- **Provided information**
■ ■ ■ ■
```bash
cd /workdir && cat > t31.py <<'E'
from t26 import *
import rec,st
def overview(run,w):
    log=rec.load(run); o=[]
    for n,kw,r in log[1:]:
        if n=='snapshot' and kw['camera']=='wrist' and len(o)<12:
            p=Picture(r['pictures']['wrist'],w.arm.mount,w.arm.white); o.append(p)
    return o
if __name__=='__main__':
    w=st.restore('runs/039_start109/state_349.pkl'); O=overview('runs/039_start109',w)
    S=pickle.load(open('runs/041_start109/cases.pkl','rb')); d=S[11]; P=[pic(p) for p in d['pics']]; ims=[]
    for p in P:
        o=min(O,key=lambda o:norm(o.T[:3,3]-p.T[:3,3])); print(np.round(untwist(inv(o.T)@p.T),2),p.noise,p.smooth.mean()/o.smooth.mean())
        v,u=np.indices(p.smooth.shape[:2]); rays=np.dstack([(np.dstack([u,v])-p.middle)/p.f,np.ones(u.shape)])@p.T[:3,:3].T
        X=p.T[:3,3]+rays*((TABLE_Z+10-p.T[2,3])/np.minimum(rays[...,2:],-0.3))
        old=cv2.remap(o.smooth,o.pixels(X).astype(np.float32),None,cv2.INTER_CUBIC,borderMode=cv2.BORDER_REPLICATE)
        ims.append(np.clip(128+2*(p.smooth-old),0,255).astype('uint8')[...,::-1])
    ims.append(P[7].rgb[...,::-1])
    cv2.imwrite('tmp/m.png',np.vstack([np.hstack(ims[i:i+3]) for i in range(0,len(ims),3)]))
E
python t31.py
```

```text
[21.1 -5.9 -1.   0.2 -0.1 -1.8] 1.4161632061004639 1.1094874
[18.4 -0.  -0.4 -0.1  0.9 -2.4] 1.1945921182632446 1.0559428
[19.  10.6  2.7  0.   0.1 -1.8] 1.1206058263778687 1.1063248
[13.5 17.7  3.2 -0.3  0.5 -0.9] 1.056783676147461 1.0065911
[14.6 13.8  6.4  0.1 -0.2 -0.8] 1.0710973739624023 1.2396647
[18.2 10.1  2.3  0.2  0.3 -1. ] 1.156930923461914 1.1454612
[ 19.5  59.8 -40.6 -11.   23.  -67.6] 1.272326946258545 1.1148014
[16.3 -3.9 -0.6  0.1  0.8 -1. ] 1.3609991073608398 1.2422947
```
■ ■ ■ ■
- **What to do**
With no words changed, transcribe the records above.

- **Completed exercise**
```bash
cd /workdir && cat > t31.py <<'E'
from t26 import *
import rec,st
def overview(run,w):
    log=rec.load(run); o=[]
    for n,kw,r in log[1:]:
        if n=='snapshot' and kw['camera']=='wrist' and len(o)<12:
            p=Picture(r['pictures']['wrist'],w.arm.mount,w.arm.white); o.append(p)
    return o
if __name__=='__main__':
    w=st.restore('runs/039_start109/state_349.pkl'); O=overview('runs/039_start109',w)
    S=pickle.load(open('runs/041_start109/cases.pkl','rb')); d=S[11]; P=[pic(p) for p in d['pics']]; ims=[]
    for p in P:
        o=min(O,key=lambda o:norm(o.T[:3,3]-p.T[:3,3])); print(np.round(untwist(inv(o.T)@p.T),2),p.noise,p.smooth.mean()/o.smooth.mean())
        v,u=np.indices(p.smooth.shape[:2]); rays=np.dstack([(np.dstack([u,v])-p.middle)/p.f,np.ones(u.shape)])@p.T[:3,:3].T
        X=p.T[:3,3]+rays*((TABLE_Z+10-p.T[2,3])/np.minimum(rays[...,2:],-0.3))
        old=cv2.remap(o.smooth,o.pixels(X).astype(np.float32),None,cv2.INTER_CUBIC,borderMode=cv2.BORDER_REPLICATE)
        ims.append(np.clip(128+2*(p.smooth-old),0,255).astype('uint8')[...,::-1])
    ims.append(P[7].rgb[...,::-1])
    cv2.imwrite('tmp/m.png',np.vstack([np.hstack(ims[i:i+3]) for i in range(0,len(ims),3)]))
E
python t31.py
```

```text
[21.1 -5.9 -1.   0.2 -0.1 -1.8] 1.4161632061004639 1.1094874
[18.4 -0.  -0.4 -0.1  0.9 -2.4] 1.1945921182632446 1.0559428
[19.  10.6  2.7  0.   0.1 -1.8] 1.1206058263778687 1.1063248
[13.5 17.7  3.2 -0.3  0.5 -0.9] 1.056783676147461 1.0065911
[14.6 13.8  6.4  0.1 -0.2 -0.8] 1.0710973739624023 1.2396647
[18.2 10.1  2.3  0.2  0.3 -1. ] 1.156930923461914 1.1454612
[ 19.5  59.8 -40.6 -11.   23.  -67.6] 1.272326946258545 1.1148014
[16.3 -3.9 -0.6  0.1  0.8 -1. ] 1.3609991073608398 1.2422947
```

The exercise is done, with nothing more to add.